Wow, how many falicies or errors in one message.
"Like cable TV" - OK, you can suck anything you want off the internet - only one catch, no uploading! You can't ask for anything in particular. You only get what somebody else decided to send and exactly the same thing your neighbor gets.
"number of miles" About 1/3 or more of the price I pay for gasoline is taxes. More miles equals more gasoline equals more taxes. We all do pay by the mile for road use.
Pipe vs. water. I'll hook up a real nice, fat data pipe to your house for a small, one-time fee. However, if you happen to want data to flow through that pipe, its going to cost you extra.
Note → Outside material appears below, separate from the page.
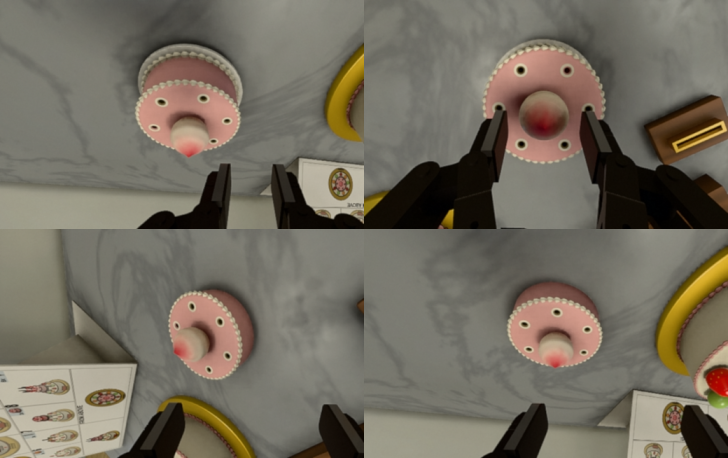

The dotcom crash happened because nobody actually had a way to make money. The ISP's are just on the tail end of that. They have some revenue stream but nothing to tie income to costs. You'd better be ready to start paying for what you get.
Profanity - The sign of a small mind trying to express itself.
Not for nothing, but if Comcrap, now that they are a complete monopoly, start capping anything (They already throttle news to 1 gig/month in my area) then they better provide software to stop FRIGGEN BANNER ADS, flash ads and ANY piece of spam from hitting my computer. Period. They want to cap stuff? Fine. I don't want to pay for things I didn't order.
refusing all non TCP packets addressed to customer's machines and all incoming TCP connections
Even doing something like blocking SYNs is not enough. You have to actually statefully track all connections. Otherwise, I can just send you tons of large TCP packets that appear to be part of an existing connection, but actually aren't. Even then, malicious hosts could "accidentally lose" your ACKs and keep retransmitting the same packet for days. I guess some will say that you could sue the host sending you packets, but what do you do if it's some 0wned PC in Korea?
Also, what if the ISP loses my ACK, forcing the other end to retransmit? Why should I be charged for that?
The core of the problem here, and the reason there is so much potential for abuse, is that the ISPs are considering charging the recipient of a packet, when the recipient has no control over how many packets may be sent to him.
And what other provider should I choose? That other Cable company that is not in my area? That DSL provider that refuses to service my area? These providers are government sanctioned monopolies. That is way they can change what they want when they want, for the most part you DO NOT have a choice. They also conspire between each other to offer similar services and pricing structures. I do have the option of dialup but this is not in the same playing field.
Bad boys rape our young girls but Violet gives willingly.
Nope. In central Maryland (Howard County) there is one cable provider (Comcast) and no DSL (too far from the telco). Satellite is laggy and generally not Mac compatible. So what do you recommend?
One addition to this... violate my privacy a bit and take note of what I'm requesting to download. If I want an ISO image from Red Hat, and my 19 of my neighbors wants the exact same thing... cut your external bandwidth by 95% by making only one download from the Red Hat server, and the multicast that out to all 20 of us. Much more efficient usage of the network for all involved.
Unless you consider "move" a choice, which believe it or not is exactly what I was once told by my cable company (before they were bought by TCI, later bought by AT&T). They had the nerve to tell me to my face that they don't have a monopoly on cable TV because I am free to move! With this attitude, is it any surprise they will cap downloads? It's simple math: Those who use the most have the least option to switch, so they're the most likely to pay whatever you charge. Those who use the least could always go back to dialup Juno for email, so you have to treat them nice.
If all this should have a reason, we would be the last to know.
If they do it with a "download agent", then you'll only be able to use their network with Windows. Think this one through again.
I think we've pushed this "anyone can grow up to be president" thing too far.